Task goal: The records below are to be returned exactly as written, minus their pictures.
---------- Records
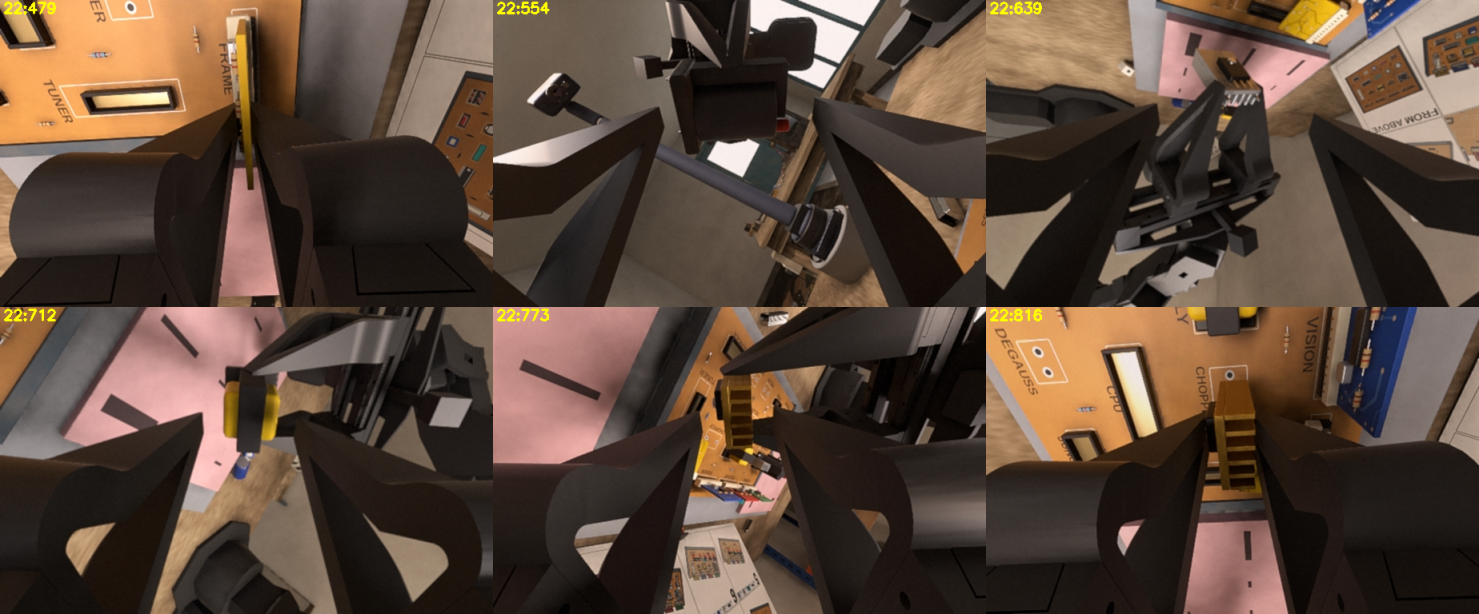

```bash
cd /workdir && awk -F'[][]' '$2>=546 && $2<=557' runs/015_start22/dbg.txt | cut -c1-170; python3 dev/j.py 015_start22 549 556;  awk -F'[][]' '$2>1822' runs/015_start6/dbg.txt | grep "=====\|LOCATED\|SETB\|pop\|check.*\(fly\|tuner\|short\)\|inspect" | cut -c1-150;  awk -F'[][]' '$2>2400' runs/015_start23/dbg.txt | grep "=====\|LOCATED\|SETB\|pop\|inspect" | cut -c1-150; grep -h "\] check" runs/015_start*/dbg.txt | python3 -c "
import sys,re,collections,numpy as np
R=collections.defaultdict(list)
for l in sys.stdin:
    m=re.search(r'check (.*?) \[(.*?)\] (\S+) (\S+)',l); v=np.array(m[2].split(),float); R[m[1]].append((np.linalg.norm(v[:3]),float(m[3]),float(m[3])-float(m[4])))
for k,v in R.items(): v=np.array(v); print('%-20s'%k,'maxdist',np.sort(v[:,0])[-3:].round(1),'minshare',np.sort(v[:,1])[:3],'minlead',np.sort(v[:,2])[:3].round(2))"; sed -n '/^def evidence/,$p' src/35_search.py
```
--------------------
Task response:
```bash
cd /workdir && awk -F'[][]' '$2>=546 && $2<=557' runs/015_start22/dbg.txt | cut -c1-170; python3 dev/j.py 015_start22 549 556;  awk -F'[][]' '$2>1822' runs/015_start6/dbg.txt | grep "=====\|LOCATED\|SETB\|pop\|check.*\(fly\|tuner\|short\)\|inspect" | cut -c1-150;  awk -F'[][]' '$2>2400' runs/015_start23/dbg.txt | grep "=====\|LOCATED\|SETB\|pop\|inspect" | cut -c1-150; grep -h "\] check" runs/015_start*/dbg.txt | python3 -c "
import sys,re,collections,numpy as np
R=collections.defaultdict(list)
for l in sys.stdin:
    m=re.search(r'check (.*?) \[(.*?)\] (\S+) (\S+)',l); v=np.array(m[2].split(),float); R[m[1]].append((np.linalg.norm(v[:3]),float(m[3]),float(m[3])-float(m[4])))
for k,v in R.items(): v=np.array(v); print('%-20s'%k,'maxdist',np.sort(v[:,0])[-3:].round(1),'minshare',np.sort(v[:,1])[:3],'minlead',np.sort(v[:,2])[:3].round(2))"; sed -n '/^def evidence/,$p' src/35_search.py
```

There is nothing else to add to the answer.